Thursday, February 11, 2010

Persistence Pays Off

11 Feb 2010: Thursday

Yesterday I decided to see what was available for search engines to find my long-lost friends from the Delta, Conrad and Juanita. I have been through this process many times before since 2007, when I lost track of them.

Bonanza, I was able to connect with a family member in California and leave my phone number. It is a miracle to find a relative and not be able to find the individuals I was looking for. This morning they called me and what a joyous reunion we had on the phone. They told me several days ago they felt I must be looking for them as they felt me in their presence. No kidding. Life continues to be full of miracles.

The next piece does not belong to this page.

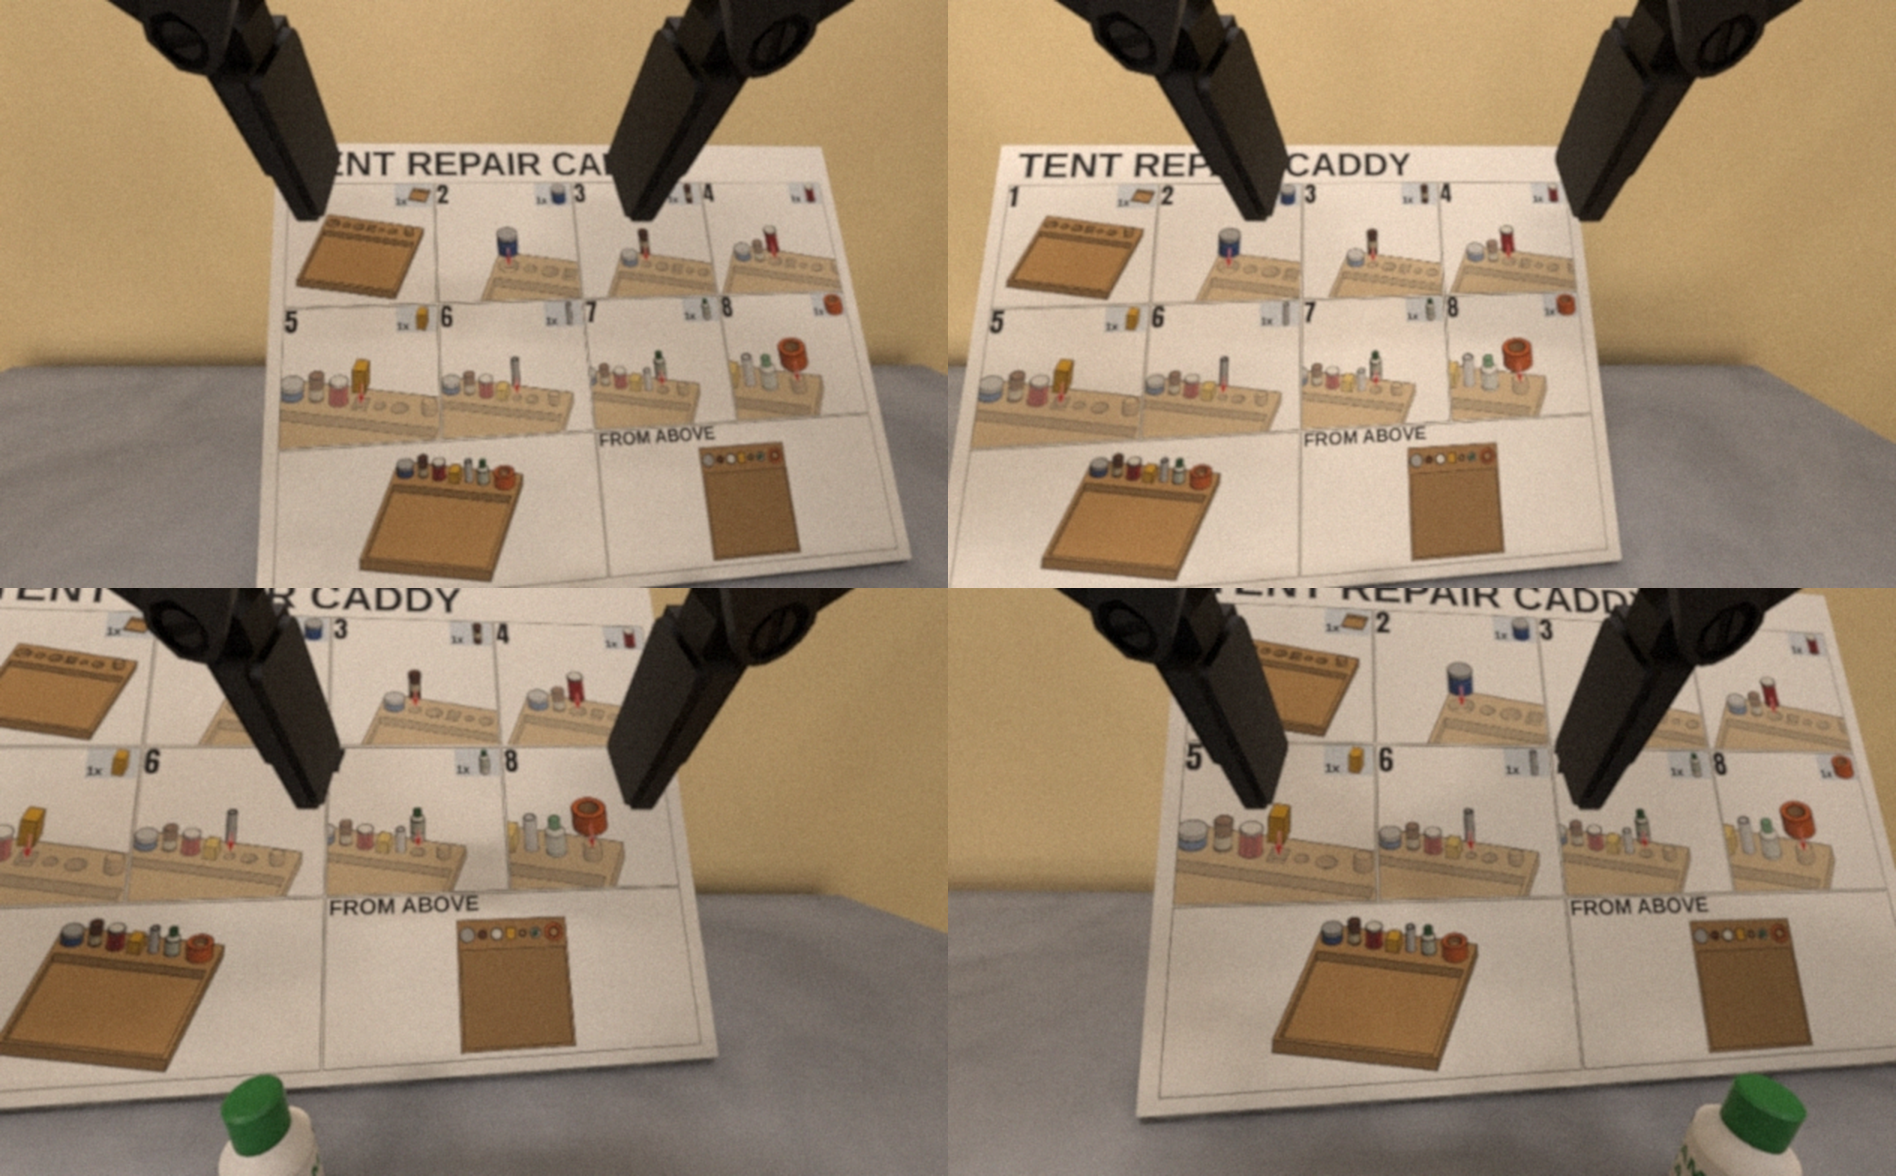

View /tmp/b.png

They live up in Snake River Country during the summer months. How convenient is this? We will definitely have to rendezvous sometime this summer. What wonderful timing and I am glad that I continued searching.

Go to Archive section dated 26 July 2008 to read about my Fabulous Crew Conrad and Juanita.

Wednesday, February 10, 2010

Planning Continues

10 Feb 2010

I have been very busy with planning for my summer adventure of running down the Snake and upper Columbia rivers. I spoke with my nautical guru, Captain Dan on the Whiskyjack, about adding new charts to my SeaClear program. I was having problems remembering how to get them auto calibrated. True to form he came through, again, with valuable information that I have written down and am keeping it in a safe place for future use.

There is nothing like having usable information. Armed with fresh knowledge I set forth collecting all the NOAA charts from the Snake river down to the Bonneville Dam and calibrating them. Now my HP mini is loaded and the charts are viewable. This is just the greatest success.

In addition to those charts, I added all the puget sound/san juan island and gulf island charts.I have also narrowed my choices of marinas in the Puget Sound area for when I bring Shatoosh "up north", as they say.